Petit retour en terre BD aujourd'hui, une Bd à vous couper le
souffle tant elle ébouriffe par son originalité et la force de son
propos.
Max Winson, est une jeune joueur de tennis à qui tout a réussi.
Enfin, tout lui a réussi sur le plan sportif, car pour le reste, on
ne peut pas trop en juger. Depuis qu'il a 16 ans, il a tout gagné,
remporté tous les tournois auxquels il a participé. Il est numéro
1 mondial et rien ni personne ne semble en mesure d'inverser la
tendance. Malgré cette invincibilité, la foule continue de
l'admirer, ne semble pas attendre avec fébrilité où le champion
baissera la garde. Ce succès Max le doit sans doute à la l'exigence
démesurée de son père qui ne jure que par la perfection sportive.

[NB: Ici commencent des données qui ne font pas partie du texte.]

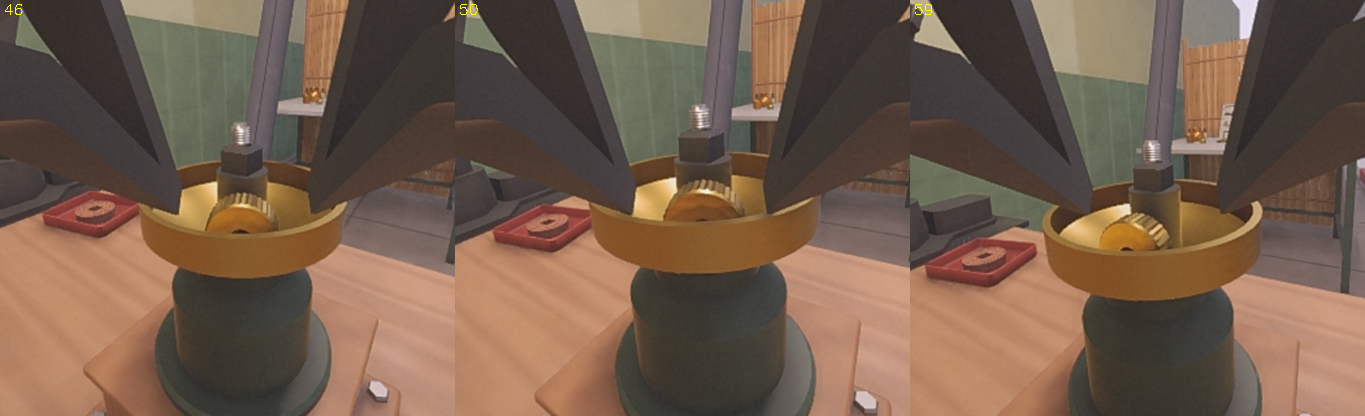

Pourtant, cet équilibre que l'on croyait immuable pourrait bien
connaître quelques vacillements car ce père tyrannique est victime
d'une attaque cardiaque et doit laisser sa place à un nouvel
entraîneur pour le moins atypique.
Que ceux qui n'aiment pas le tennis, voire même le sport en général
ne tournent pas les talons à l'évocation de cette histoire. Ce
serait dommage car l'aventure graphique est foisonnante, riche,
originale et... saisissante. Jérémie Moreau fait preuve en tout cas
d'une inventivité incroyable tant dans son scénario que dans ses
dessins. Pour ma part j'ai été agréablement et profondément
surpris au détour des pages, comme cette fois où Max doit renvoyer
son quota de balles à une machine qui renferme son lit, ou encore
devant la nature terriblement déroutante et géniale des terrains
d'entraînement concoctés par son nouvel entraîneur. Je ne vous en
dis pas plus et vous laisse à la surprise de la découverte en ce
qui les concerne.
Par petites touches, le monde que dépeint Jérémie Moreau se
démarque du nôtre. Par moments on croirait presque avoir basculé
dans un univers totalement Carrollien, dans un pays des merveilles
sans Alice, mais avec Max Winson lequel doit faire face, passif
d'abord, à l'excentricité des uns, la roublardise des autres. Le
joug de tous.... ou presque.
L'occasion est là de mesurer l'impact de la tyrannie – tout est
dans le titre – de ces parents/entraîneurs qui s'inscrivent dans
le culte de la performance, d'un monde qui le cautionne d'une
certaine façon en contribuant à un autre culte, celui de la
personnalité. Ici, malgré les événements, malgré l'absence
imposée, la figure du père reste omniprésente. Elle qui ne
s'exprime qu'à travers cris, expectorations et vitupérations se
révèle jusque sur l'écran d'un téléphone mobile ou les
feuillages du jardin familial. Elle n'emprunte jamais la voix de la
compassion ou de l'amour. L'enfant, Max, n'est qu'un objet, la
représentation d'une vanité transposée.
Et l'homme-enfant émeut. Il fascine aussi aussi par la force brute
qui émane de lui, une force cachant en réalité une grande
fragilité, une personnalité qui ne demande qu'à s'éveiller. Ou
bien encore à prendre conscience de la condition dans laquelle on
l'a placé, pour mieux s'en affranchir. Seulement, le conditionnement
paraît de taille.
Tout ceci, et bien d'autres choses encore se dessinent dans les
planches de cette BD aux dominantes grises, noires et blanches, dans
des cases oscillant entre décomposition, déstructuration et
rigueur. A l'image des remous intérieurs de Max Winson, tiraillé
entre conscience et devoir, entre ce qu'on a fait de lui et celui
qu'il rêve sans doute de devenir.
Max Winson. Tome 1, La Tyrannie, de Jérémie Moreau, éditions Delcourt (encrages), 2014, 160 p.